Un gars qui va être député un jour m'a dit, je comprends pas ce que tu veux dire. J'ai dit ben comment tu définis l'hypersexualisation et tu la balises comment au juste? Moi je pense que je vis comme une femme normale, je suis certainement hypersexualisée selon toi, est-ce que ça fait de moi une criminelle? Une personne peu recommandable? Comment comptes-tu lutter contre moi? J'ai besoin qu'on m'encadre et me reconditionne peut-être? C'est pas un peu comme un jugement de valeur sur MA sexualité. Quand on parle d'hypersexualisation on ajoute souvent des petites filles. C'est un jugement défavorable porté sur elles en raison de comportements qu'elles adopteraient dont elles ne seraient même pas responsables puisqu'on les définit comme soumises. On compte y remédier en les soumettant à un comportement définit par je sais pas qui (n'importe qui sauf elles-mêmes) comme étant sain. C'est toujours l'hypersexualisation des petites filles qui nous intéresse, surveiller la sexualité des jeunes filles, l'encadrer, la définir, la condamner, toujours. Il a dit ok, je comprends.
Mais c'est pas tout le monde qui était d'accord. Alors quelqu'un de merveilleux a eu l'idée de reformuler ainsi et en plus ça inclut les revendications des personnes intersexes : lutter contre l'injonction à la sexualité, dont l'hypersexualisation. Ici, le mot hypersexualisation n'est plus nécessairement péjoratif et on comprend que son interprétation est plus libre, puisque c'est l'injonction qui porte l'odieux. C'est l'obligation en opposition au choix. Reconnaître le choix, c'est reconnaître la possibilité. La réalité de celles qui s'auto-objectivent et s'hypersexualisent - dans une démarche d'autonomisation - en retirent des bienfaits et peuvent par le fait même représenter des modèles de sexualités alternatives ayant un impact positif sur leur environnement immédiat et le reste de la société; sans nier la réalité de celles que l'obligation de s'y conformer offense.
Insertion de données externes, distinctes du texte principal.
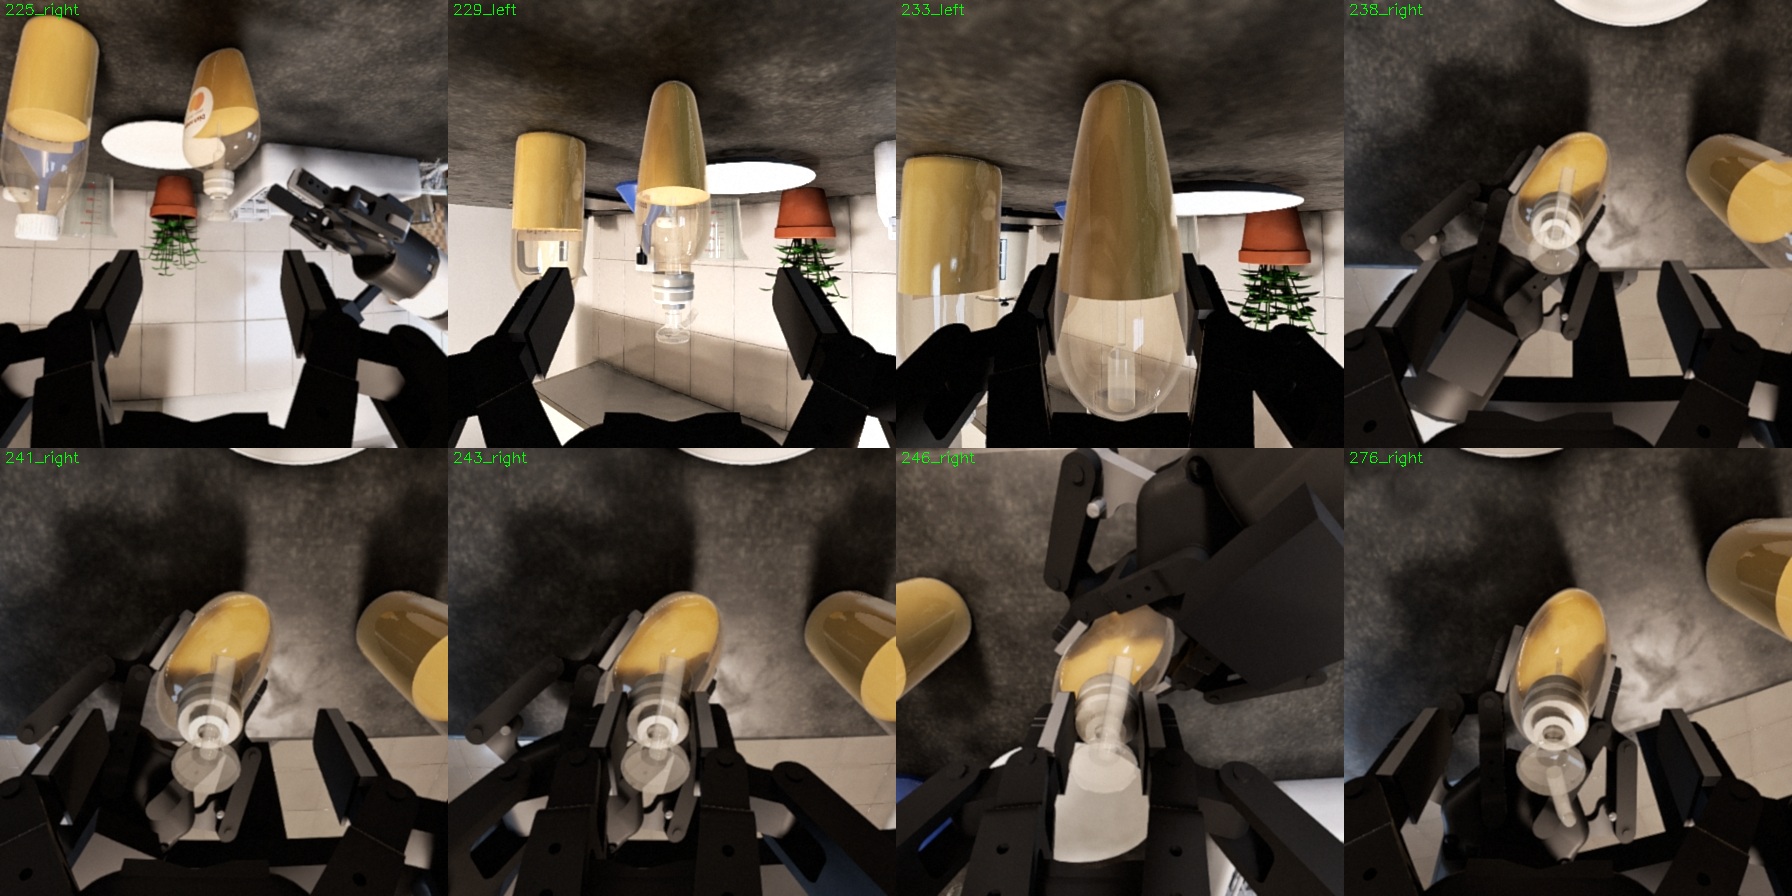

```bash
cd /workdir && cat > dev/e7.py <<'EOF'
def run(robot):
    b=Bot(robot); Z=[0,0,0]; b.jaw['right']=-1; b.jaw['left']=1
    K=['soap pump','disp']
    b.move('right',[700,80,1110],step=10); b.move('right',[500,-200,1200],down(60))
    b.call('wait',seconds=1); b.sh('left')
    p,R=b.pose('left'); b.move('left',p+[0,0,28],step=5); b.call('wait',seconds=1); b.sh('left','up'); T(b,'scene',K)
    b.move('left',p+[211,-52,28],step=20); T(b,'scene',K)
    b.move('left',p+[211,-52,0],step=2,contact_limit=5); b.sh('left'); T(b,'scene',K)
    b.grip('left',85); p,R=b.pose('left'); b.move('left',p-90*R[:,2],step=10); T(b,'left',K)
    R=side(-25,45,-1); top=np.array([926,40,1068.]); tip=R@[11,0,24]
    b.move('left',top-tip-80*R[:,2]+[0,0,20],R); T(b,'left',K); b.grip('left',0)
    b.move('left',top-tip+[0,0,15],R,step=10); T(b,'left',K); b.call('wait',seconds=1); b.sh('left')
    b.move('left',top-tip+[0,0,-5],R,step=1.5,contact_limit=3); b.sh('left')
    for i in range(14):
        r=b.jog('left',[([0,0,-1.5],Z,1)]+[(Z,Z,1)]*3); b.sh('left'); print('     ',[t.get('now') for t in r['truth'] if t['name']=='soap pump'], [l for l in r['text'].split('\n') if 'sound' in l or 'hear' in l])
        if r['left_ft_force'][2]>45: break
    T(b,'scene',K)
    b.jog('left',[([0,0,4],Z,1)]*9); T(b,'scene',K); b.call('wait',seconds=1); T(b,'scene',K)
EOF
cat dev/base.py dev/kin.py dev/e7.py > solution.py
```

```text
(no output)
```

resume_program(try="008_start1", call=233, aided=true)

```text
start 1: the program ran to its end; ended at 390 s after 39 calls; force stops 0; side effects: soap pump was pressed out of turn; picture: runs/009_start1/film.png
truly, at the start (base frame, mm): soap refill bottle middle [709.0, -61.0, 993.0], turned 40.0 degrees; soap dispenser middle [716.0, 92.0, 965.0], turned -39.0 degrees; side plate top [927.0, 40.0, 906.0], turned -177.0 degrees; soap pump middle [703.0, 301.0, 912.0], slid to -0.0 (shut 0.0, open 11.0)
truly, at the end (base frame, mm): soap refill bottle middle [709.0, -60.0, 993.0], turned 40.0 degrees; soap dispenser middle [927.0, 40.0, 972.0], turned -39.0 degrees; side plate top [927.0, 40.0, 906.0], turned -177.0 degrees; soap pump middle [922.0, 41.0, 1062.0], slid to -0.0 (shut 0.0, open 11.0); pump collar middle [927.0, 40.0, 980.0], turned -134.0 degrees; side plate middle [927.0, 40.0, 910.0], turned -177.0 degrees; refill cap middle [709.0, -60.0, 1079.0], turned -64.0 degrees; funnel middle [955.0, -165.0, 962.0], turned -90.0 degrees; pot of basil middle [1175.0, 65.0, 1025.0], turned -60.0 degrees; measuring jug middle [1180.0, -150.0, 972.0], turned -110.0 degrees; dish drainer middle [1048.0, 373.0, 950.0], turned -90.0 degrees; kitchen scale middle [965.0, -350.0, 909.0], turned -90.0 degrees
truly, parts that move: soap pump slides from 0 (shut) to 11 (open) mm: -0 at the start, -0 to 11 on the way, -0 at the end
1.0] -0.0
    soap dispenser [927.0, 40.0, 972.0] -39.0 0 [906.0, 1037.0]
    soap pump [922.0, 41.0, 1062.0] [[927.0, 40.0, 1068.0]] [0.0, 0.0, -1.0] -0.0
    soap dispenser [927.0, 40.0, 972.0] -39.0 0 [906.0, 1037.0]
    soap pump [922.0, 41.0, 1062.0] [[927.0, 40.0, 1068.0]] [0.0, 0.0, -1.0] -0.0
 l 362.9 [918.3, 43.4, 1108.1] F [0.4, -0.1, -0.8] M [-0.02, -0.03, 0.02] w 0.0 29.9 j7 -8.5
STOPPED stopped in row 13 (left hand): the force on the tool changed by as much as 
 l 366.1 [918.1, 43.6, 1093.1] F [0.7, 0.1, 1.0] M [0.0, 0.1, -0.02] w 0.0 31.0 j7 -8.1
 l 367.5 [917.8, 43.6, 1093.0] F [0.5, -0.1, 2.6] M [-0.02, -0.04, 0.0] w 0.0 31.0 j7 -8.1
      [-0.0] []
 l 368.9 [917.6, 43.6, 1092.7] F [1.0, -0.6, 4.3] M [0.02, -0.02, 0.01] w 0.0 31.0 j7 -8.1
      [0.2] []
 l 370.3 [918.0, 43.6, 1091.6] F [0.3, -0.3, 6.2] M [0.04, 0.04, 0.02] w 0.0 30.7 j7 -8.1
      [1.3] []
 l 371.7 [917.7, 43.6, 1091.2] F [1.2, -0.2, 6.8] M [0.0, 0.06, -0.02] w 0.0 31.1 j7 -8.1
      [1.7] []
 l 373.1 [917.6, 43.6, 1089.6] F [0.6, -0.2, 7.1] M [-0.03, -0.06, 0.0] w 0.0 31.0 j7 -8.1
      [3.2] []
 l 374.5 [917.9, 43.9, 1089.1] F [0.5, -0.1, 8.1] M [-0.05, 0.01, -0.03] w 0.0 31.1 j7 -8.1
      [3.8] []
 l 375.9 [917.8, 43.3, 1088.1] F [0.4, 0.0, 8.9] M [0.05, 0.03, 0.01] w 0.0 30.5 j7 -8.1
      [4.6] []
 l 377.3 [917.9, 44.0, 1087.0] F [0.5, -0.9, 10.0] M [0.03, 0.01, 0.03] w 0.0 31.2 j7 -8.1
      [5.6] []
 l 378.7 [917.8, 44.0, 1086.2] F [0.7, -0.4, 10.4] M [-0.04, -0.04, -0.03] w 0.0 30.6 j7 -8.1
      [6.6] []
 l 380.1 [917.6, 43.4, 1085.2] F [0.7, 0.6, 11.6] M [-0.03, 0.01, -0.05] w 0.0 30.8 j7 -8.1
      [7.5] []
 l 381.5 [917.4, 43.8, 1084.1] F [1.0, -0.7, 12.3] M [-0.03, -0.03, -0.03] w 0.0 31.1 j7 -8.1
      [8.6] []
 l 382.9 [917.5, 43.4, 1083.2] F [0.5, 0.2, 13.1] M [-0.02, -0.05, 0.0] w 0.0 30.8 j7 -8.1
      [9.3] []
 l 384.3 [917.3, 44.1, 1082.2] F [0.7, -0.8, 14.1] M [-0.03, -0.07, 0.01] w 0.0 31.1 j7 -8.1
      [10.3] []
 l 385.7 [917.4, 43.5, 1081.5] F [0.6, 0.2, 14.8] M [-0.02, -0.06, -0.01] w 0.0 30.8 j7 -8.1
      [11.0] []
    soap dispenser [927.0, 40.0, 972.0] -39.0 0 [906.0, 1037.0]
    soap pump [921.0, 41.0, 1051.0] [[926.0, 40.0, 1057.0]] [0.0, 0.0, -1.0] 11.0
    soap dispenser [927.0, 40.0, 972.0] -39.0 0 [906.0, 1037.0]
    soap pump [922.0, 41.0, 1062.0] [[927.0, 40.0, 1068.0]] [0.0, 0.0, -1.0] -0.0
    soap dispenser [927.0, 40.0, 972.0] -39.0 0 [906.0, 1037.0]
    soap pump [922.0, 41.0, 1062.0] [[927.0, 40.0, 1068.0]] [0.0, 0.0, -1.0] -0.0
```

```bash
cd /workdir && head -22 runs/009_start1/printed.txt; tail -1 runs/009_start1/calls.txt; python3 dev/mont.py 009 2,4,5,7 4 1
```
Comment peut-on penser que de réprimer l'hypersexualité n'est pas pire que l'hypersexualisation elle-même? Et puis c'est quoi l'hypersexualisation? Trop de sexualité? Une mauvaise sexualité? La sexualisation c'est déjà assez effrayant quand on y pense, dans le sens d'injonction à se conformer à une définition binaire de la sexualité qui ne correspond en rien à la réalité, c'est violent en tabarnak.
Une chance que j'ai pas d'enfant. Je pense que je pourrais pas envoyer mes enfants à l'école. Et expliquer à ma fille que le règlement lui interdit de porter une camisole. Jamais. Je serais pognée à me faire élire sur le conseil d'établissement juste pour faire changer leur règlement de marde. Tout ce qu'on impose aux filles, juste parce qu'elles sont des filles. Je peux pas m'empêcher de penser à ces petites filles qui veulent juste danser. Mais si on les laisse faire, des hommes vont les regarder. Cacher-les. Faites-en de petites choses fragiles, précieuses et craintives. Des proies.